The best film noirs aren’t merely mysteries, but excavations – long, dark digs that break open the bone vaults of the past to find the roots of a present unease. Edward Norton’s Motherless Brooklyn is just such a film. It slinks through the shadows of late-1950s New York with its collar pulled up against the cold, joining the dots in a conspiracy that’s as intimate and current as it is bygone and vast, while The Maltese Falcon and Chinatown swirl in its unquiet mind.

Norton, who wrote, directed and stars, freely adapted the screenplay from a 1999 novel by Jonathan Lethem, though his plot bears little resemblance to Lethem’s, which was set in the (then) present and featured a bizarre conspiracy involving sea urchins. The only thing ported across from the text intact is its lead character: Lionel Essrog, a private eye with Tourette’s syndrome whose “head full of broken glass” turns over clues as obsessively and creatively as it does words.

Lionel is a classic Norton role – a human jigsaw piece you gradually realise you’ve been looking at upside down all along – and his performance is both deeply felt and carried off with astonishing technical prowess. (It’s incredible how quickly Lionel’s Tourettic tics just become part of the character’s texture; something like Elliott Gould’s bemused asides in The Long Goodbye.)

Yet the film is not an actor’s showcase – or not just one of those, at least. Norton may loom large in the credits, but Lionel is a tiny morsel of a figure on an urban landscape that often feels as if it’s about to hinge up around him and swallow him alive.

You can almost sense the city licking its lips when Lionel witnesses the murder of his boss and mentor Frank Minna – a rare role of value for Bruce Willis – who is shot during a meeting with some mysterious but clearly unsavoury types. Following the meagrest of leads and his best gumshoe instincts, Lionel finds himself repeatedly drawn to some seemingly unrelated figures.

One is Moses Randolph (Alec Baldwin), an ambitious, autocratic town planner modelled on New York’s real-life postwar master builder Robert Moses, but who also trails a distinct top note of Trump. Another is a bearded crank played by Willem Dafoe – an initially unidentified thorn in Randolph’s side. A third is Laura Rose (Gugu Mbatha-Raw), a lawyer and community activist from Harlem, and by no means a conventional femme fatale, whose ex-soldier father (Robert Wisdom) owns a buzzy Harlem jazz joint: this, too, is also somehow umbilically linked to Minna’s fate.

Lionel’s investigation quickly turns into a puzzle that seems to encircle the entire city, and is often (perhaps intentionally) hard to follow in the way the plots of the chewiest noirs often are.

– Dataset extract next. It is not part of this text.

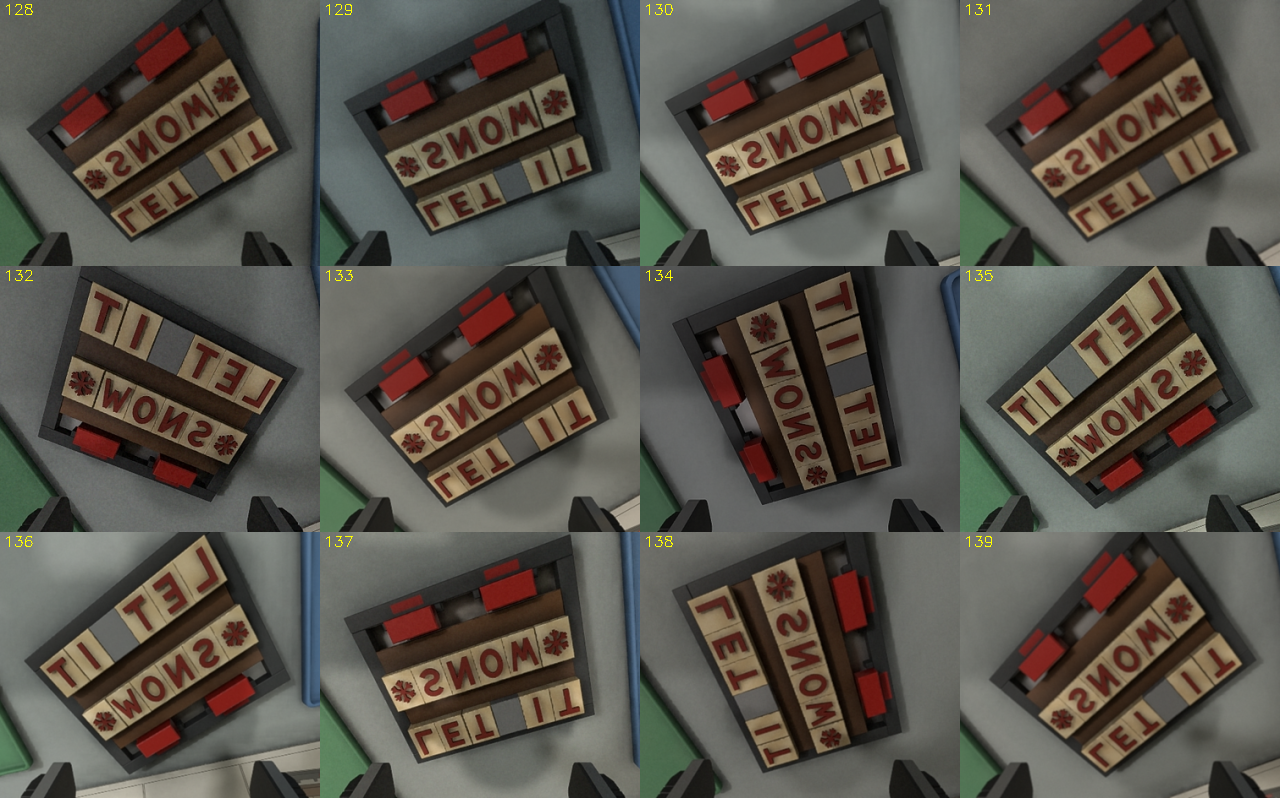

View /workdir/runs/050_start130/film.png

But Norton takes his time with it; leaves space to let the details breathe.

There is a glorious sequence in which Lionel and Laura listen to a Miles Davis-esque trumpeter performing on stage at the club – he’s played with taciturn magnetism by Michael K Williams, though the notes are being blown on the soundtrack by Wynton Marsalis – and it’s as if you’re right there with them, enveloped in the music and the smoke. The outstanding, jazz-infused score by Daniel Pemberton is so poised and spare, you can feel the wind blowing through it.

The film has old-fashioned crowd-pleasing instincts, and is more interested in playing with noir than pushing it through a sieve: Norton hasn’t set out to make another Inherent Vice, or Under the Silver Lake. It is also a brilliant, multi-faceted portrait of urban loneliness.

Scenes are composed and lit like Edward Hopper paintings, while the plot lays bare the insidious ways in which division and alienation can be sewn into a place’s very fabric. It took Norton two decades to get Motherless Brooklyn made, and the result is a film that’s wondrously out of time: one in which the hero isn’t out to save the world, just understand it.